La critique est facile, mais la solution l’est moins. A minima, on peut privilégier le terme de soutenable. Il est un peu moins galvaudé, mais surtout il traduit une pression, une tension, une urgence qui pèse sur le système actuel pour reprendre la logique d’un récent rapport de France Stratégie. Donc, il positionne l’entreprise dans un engagement plus fort, plus profond.
Egalement, il s’accorde moins aisément avec des termes comme “société” ou “monde”, ni ne fonctionne très bien en adverbe, donc cela oblige l’entreprise à davantage de créativité. Toutefois, “soutenable” n’est pas forcément moins flou que “durable”.

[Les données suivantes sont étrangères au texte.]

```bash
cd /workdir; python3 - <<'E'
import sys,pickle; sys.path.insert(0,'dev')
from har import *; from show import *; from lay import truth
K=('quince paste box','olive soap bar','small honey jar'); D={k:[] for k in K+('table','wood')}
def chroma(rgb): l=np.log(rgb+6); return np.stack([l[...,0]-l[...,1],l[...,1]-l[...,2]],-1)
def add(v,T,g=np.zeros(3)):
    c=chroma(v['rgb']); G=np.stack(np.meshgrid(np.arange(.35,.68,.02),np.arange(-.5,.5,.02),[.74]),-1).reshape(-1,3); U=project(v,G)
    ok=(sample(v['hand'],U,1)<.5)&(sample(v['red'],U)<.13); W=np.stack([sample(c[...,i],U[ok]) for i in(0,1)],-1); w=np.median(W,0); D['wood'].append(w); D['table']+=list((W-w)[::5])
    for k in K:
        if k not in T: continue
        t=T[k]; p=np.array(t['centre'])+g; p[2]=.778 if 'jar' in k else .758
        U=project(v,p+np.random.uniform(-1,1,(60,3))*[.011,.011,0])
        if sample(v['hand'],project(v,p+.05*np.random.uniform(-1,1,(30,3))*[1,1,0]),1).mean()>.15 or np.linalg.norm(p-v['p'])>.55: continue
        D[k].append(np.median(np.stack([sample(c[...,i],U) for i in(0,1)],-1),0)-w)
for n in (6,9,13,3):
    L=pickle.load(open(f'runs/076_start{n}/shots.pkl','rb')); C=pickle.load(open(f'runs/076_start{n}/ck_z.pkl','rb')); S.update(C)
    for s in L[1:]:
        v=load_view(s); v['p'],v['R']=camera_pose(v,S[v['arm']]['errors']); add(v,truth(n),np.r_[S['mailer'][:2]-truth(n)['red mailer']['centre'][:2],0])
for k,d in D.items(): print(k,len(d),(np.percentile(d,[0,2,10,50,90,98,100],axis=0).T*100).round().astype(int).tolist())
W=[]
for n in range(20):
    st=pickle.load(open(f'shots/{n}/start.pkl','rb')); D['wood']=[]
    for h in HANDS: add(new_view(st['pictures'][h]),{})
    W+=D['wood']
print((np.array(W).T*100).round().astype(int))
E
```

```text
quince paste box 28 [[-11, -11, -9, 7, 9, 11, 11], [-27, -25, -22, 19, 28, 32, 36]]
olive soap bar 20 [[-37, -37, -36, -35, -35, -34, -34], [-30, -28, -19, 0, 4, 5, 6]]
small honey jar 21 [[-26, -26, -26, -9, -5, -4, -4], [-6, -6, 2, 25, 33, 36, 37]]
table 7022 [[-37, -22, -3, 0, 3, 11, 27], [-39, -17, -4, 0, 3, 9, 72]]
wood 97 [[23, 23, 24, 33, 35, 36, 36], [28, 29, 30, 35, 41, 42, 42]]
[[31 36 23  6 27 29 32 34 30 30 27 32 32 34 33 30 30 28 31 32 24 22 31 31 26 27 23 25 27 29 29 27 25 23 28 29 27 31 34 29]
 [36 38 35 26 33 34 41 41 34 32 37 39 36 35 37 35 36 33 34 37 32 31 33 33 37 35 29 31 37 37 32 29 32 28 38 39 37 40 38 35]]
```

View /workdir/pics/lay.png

L’autre option est de ne pas tomber dans la facilité (ça y est : je l’ai dit). Ces adjectifs recouvrent tellement de définitions et de connotations différentes qu’ils n’ont plus de force et peuvent amener à des interprétations différentes, voire des désalignements. Pourtant, les entreprises mettent souvent des réalités et des engagements concrets, voire des convictions derrière ces termes. Donc, explicitez-les ! Parfois, cela se traduit par une raison d’être plus longue, mais tellement plus concrète, engageante et inspirante. “Plus vraie”. D’autres fois, c’est une saine contrainte qui appelle à penser sa raison d’être autrement en centrant sur l’essentiel ou en étant plus imagé.
Soyons lucides : quelle entreprise à mission ne s’engage pas à contribuer à “un monde plus durable” ? Rappelons d’ailleurs que la loi oblige désormais toutes les entreprises “à prendre en considération les enjeux sociaux et environnement de [leur] activité” (art. 1833 du Code civil). Donc, pas la peine de le mettre dans la raison d’être : c’est désormais dans la loi.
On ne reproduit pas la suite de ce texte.